Quero ir aonde ninguém quer, Jesus! Que saudades do Bairro do Barruncho…
É
com um sorriso rasgado e com os olhos a brilhar que a M. nos recebe na sua
casa. A demência não lhe permite ter plena noção de tudo o que faz, mas ela
sabe que aquele dia é especial. Há muito que a M. pedia à família para que o
padre fosse a sua casa, uma barraca num bairro pobre. Já não conseguia dizer
coisa com coisa, mas sabia que o padre estava ali. Só falava crioulo e mal se
entendia, mas o seu sorriso dizia tudo.
Este
foi dos momentos que mais me marcaram no Bairro do Barruncho, onde entrei pela
primeira vez com os Missionários Combonianos. Já lá vão uns anos, mas é
impossível esquecer aquela terra de missão, como gosto de dizer. Vivi momentos
muito duros, fui a funerais, vi muito sofrimento… Não me esqueço também do frio
que se entranhava nos ossos enquanto dávamos explicações às crianças dentro daquelas
barracas, onde nenhum ser humano devia viver. Não me esqueço também do esgoto
no largo onde as crianças costumavam brincar…
Mas
todos esses momentos menos bons não ofuscam o sorriso da M. e de todas aquelas
crianças… O Barruncho mostrou-me a beleza de Deus no meio da pobreza, no meio
daqueles que ninguém quer e que são estigmatizados e rejeitados pela sociedade.

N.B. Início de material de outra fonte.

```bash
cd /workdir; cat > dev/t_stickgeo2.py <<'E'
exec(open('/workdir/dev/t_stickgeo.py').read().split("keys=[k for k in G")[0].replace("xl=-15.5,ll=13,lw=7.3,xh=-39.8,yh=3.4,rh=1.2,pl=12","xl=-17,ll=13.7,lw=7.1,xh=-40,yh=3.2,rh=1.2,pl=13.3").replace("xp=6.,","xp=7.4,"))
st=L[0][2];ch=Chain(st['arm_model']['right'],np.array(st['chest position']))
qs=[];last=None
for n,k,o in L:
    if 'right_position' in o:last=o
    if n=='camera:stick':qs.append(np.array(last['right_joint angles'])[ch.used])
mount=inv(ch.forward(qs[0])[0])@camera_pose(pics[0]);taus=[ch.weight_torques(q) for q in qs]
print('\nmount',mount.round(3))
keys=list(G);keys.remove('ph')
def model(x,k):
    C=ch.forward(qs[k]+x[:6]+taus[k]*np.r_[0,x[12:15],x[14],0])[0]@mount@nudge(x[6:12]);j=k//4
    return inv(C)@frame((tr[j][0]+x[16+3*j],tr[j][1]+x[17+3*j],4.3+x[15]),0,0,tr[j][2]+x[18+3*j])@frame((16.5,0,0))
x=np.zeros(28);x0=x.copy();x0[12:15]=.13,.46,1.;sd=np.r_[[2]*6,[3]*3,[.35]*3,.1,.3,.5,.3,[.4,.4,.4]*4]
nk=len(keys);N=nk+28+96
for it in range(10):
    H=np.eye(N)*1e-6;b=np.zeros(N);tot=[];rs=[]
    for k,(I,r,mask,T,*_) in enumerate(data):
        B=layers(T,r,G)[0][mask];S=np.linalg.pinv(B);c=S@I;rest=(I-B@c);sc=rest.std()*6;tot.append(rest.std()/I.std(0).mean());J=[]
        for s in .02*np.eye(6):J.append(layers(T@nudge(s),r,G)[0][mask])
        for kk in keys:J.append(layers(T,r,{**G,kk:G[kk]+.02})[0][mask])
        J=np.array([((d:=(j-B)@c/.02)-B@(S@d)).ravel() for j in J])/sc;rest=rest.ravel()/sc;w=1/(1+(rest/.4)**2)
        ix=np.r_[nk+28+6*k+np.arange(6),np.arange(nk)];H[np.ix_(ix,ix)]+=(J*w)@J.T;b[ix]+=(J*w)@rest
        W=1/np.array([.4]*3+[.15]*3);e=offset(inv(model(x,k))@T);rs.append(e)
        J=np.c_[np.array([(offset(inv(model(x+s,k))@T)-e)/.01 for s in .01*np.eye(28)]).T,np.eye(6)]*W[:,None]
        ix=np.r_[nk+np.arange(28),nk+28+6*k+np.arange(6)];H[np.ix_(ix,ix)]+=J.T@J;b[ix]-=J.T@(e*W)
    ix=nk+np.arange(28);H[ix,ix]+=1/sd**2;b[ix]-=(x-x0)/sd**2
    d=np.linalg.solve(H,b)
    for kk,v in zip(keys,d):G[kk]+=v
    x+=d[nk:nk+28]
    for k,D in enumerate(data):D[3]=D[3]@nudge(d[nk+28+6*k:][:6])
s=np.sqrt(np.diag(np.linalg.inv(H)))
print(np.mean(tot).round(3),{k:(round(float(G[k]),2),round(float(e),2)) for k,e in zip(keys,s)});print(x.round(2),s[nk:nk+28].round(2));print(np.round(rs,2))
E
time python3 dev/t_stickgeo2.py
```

Pessoas como eu e tu… Filhos de Deus, nossos irmãos em Cristo. Pessoas que nos
habituamos, mesmo inconscientemente, a colocar do outro lado. Eles e nós… Como
se isto fizesse algum sentido…
Foi
dos sítios onde mais li a Bíblia na vida de cada irmão em Cristo. Mesmo quando
o cansaço quase me derrubava, sentia os braços de Jesus a erguerem-me… Percebia
claramente que Jesus me dizia: “É aqui, junto de quem ninguém quer, que te peço
ajuda!”
Ainda
ontem senti isso ao encontrar a F. no Hospital, onde trabalha. Mais uma vez o
meu coração se sentiu apertado de tantas saudades que tenho desses tempos do
Barruncho… Mais uma vez disse a Jesus: “Sim, leva-me até quem ninguém quer, aos
lugares onde fazes mais falta, aos lugares onde a exclusão social não tem que
ter a última palavra…”
Aqui,
estou, Jesus! Não sei o que me espera, só sei que essa é a Tua vontade! Senti
isso desde o primeiro dia que entrei no Barruncho, senti isso no dia do
acidente e sinto cada vez mais a cada dia que passa… Molda-me, como barro, e
conduz-me onde precisas da minha ajuda! Ámen.